Acho que não há mais o que acrescentar, a história não me trouxe tantas emoções como os livros 1 e 2, não teve o final épico que eu esperava, a emocionante "luta final" e, como mencionei antes, não consegui discernir se foi bom ou ruim. Mas acredito que será um bom entretenimento para os que começaram a trilogia e desejam seguir até o fim, assim como eu.
Mensagem: Não foi uma tarefa fácil retirar um tipo de mensagem deste livro, mas enquanto escrevia esta resenha, no exato ponto em que falei sobre o final de Peter, me veio minha mente o "Yin Yang" (significado AQUI)... Peter, o garoto mal que enfiou uma faca no olho de Edward em Divergente, que tentou matar Tris e que mudou para o lado da Jeanine em Insurgente, simplesmente decidiu mudar. Quando sua maldade chegou ao seu ponto extremo, surgiu dentro dele o sentimento oposto, a vontade de ser bom, o que resultou no seu final em Convergente. Achei isso legal, pois mostra que uma pessoa nunca é absolutamente boa ou absolutamente má (até porque, a Tris não é lá um poço de "bondade", ela sabe ser má quando quer), os bons têm tanta capacidade de tornarem-se maus, quanto os maus têm de tornarem-se bons.

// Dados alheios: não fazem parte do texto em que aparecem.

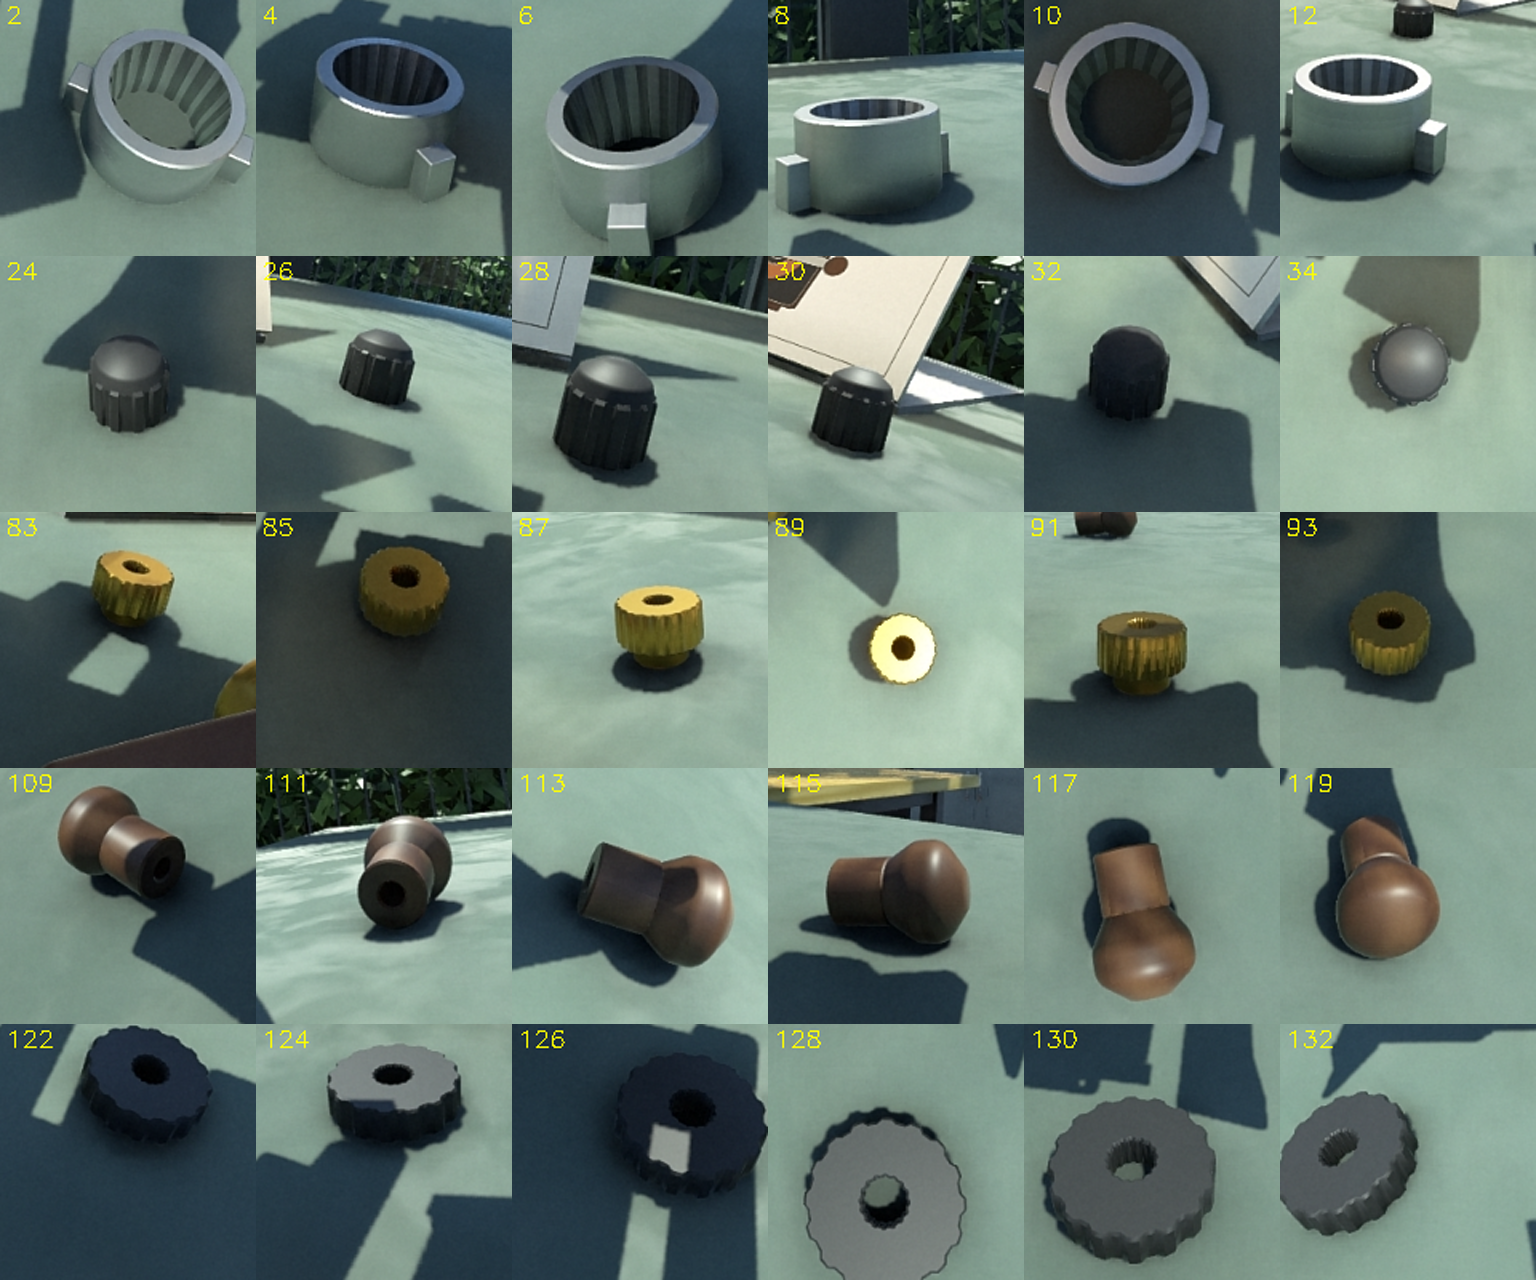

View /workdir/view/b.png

Nossas vidas não são caminhos únicos, onde nascemos, crescemos e morremos como "bom" ou "mau", são as escolhas que fazemos que nos tornam uma coisa ou outra, e mesmo que tomemos o pior trajeto, ainda assim há chance de mudar, de tomar o caminho contrário e encontrar o bem dentro de nosso mau.
E para os que se acham perfeitamente bons, lembrem-se que não dá para ser "absoluto" ou "perfeito", reconheça os seus defeitos (aquilo que te torna mal, seja: raiva, egoísmo, preconceito, etc.) e tente superá-los, e não reprimi-los. As facções, durante toda a trilogia tentaram reprimir algum tipo defeito, o que acabou trazendo uma falha piorada: a Audácia reprimiu o medo e tornou-se cruel, a Amizade sufocou a violência e tornou-se passiva demais, a Franqueza tentou dar fim a mentira e tornou-se uma insensível, e assim por diante. Reconhecer nosso lado mau (defeitos) é o primeiro passo para o autoconhecimento, e com este conhecimento, teremos uma real oportunidade de "superá-los", pois é muito mais fácil diminuir o seu defeito quando você sabe que ele está ali, do que quando tenta escondê-lo.
Opinião Final: Não foi o que eu esperava. Tive uma leitura meio monótona, que acabou me decepcionando um pouco, mas vale a pena ler para saber como a aventura de Tris e Quatro irá terminar. Recomendo com ressalvas! A trilogia no geral é boa, o primeiro livro é o melhor de todos, a qualidade cai um pouco no segundo e ainda mais no terceiro, mas acho que eu recomendaria a um amigo, sim.